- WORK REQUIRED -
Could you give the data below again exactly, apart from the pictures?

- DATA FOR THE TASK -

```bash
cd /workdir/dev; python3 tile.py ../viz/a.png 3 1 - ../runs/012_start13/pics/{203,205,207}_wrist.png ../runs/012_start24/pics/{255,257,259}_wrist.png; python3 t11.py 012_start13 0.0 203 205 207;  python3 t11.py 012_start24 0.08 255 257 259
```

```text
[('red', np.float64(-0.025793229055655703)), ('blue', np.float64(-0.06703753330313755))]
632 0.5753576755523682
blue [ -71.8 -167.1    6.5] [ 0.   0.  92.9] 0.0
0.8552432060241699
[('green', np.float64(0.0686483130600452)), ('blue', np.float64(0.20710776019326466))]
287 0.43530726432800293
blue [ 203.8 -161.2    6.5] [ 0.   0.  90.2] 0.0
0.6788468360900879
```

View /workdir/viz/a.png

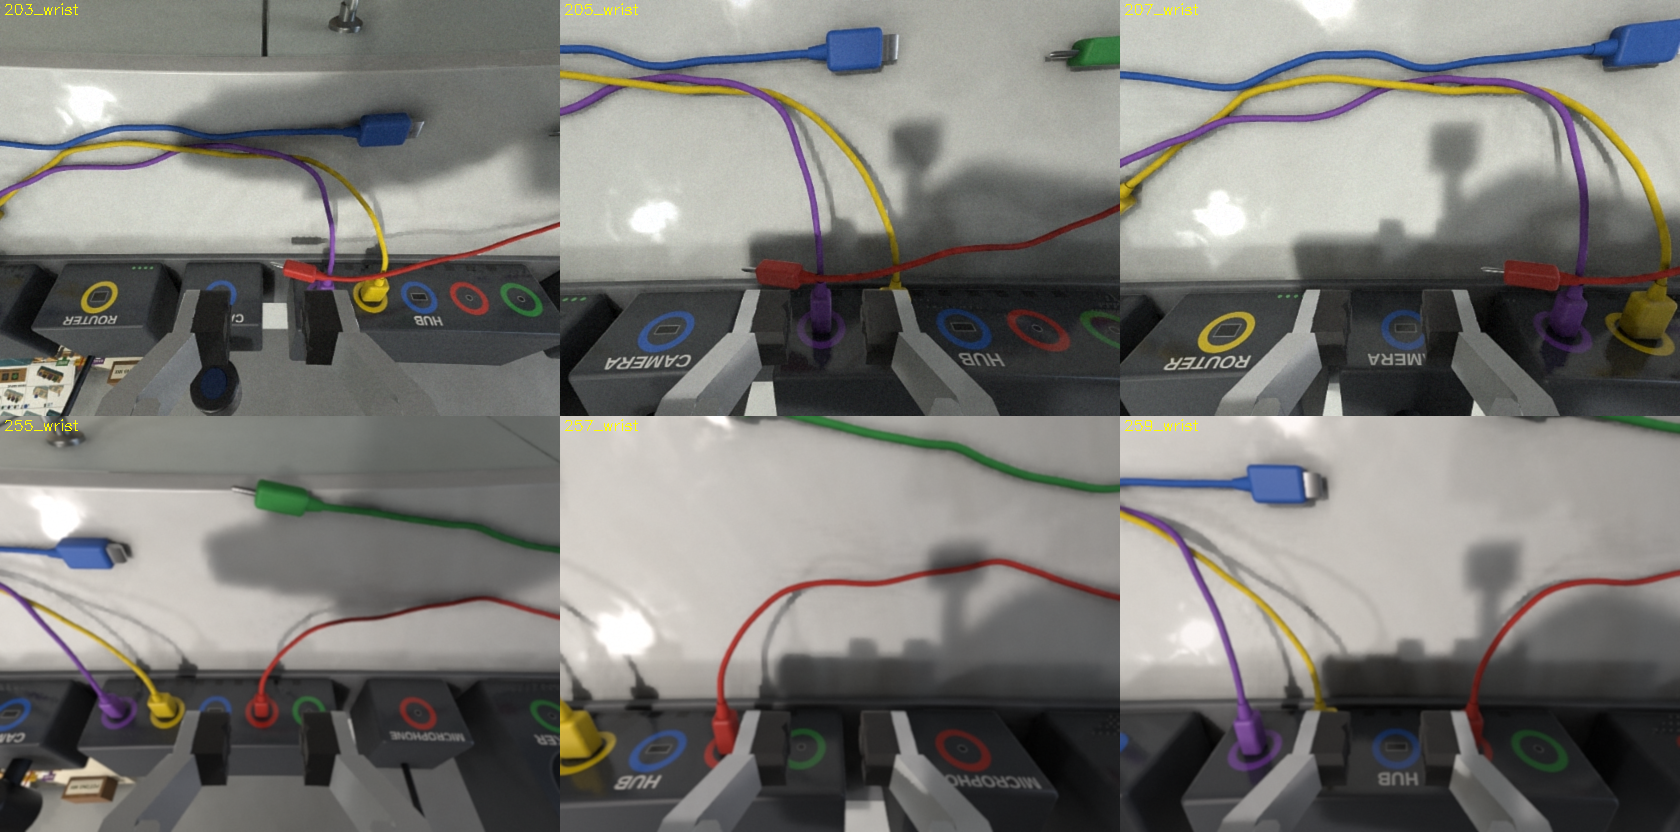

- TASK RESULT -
```bash
cd /workdir/dev; python3 tile.py ../viz/a.png 3 1 - ../runs/012_start13/pics/{203,205,207}_wrist.png ../runs/012_start24/pics/{255,257,259}_wrist.png; python3 t11.py 012_start13 0.0 203 205 207;  python3 t11.py 012_start24 0.08 255 257 259
```

```text
[('red', np.float64(-0.025793229055655703)), ('blue', np.float64(-0.06703753330313755))]
632 0.5753576755523682
blue [ -71.8 -167.1    6.5] [ 0.   0.  92.9] 0.0
0.8552432060241699
[('green', np.float64(0.0686483130600452)), ('blue', np.float64(0.20710776019326466))]
287 0.43530726432800293
blue [ 203.8 -161.2    6.5] [ 0.   0.  90.2] 0.0
0.6788468360900879
```

View /workdir/viz/a.png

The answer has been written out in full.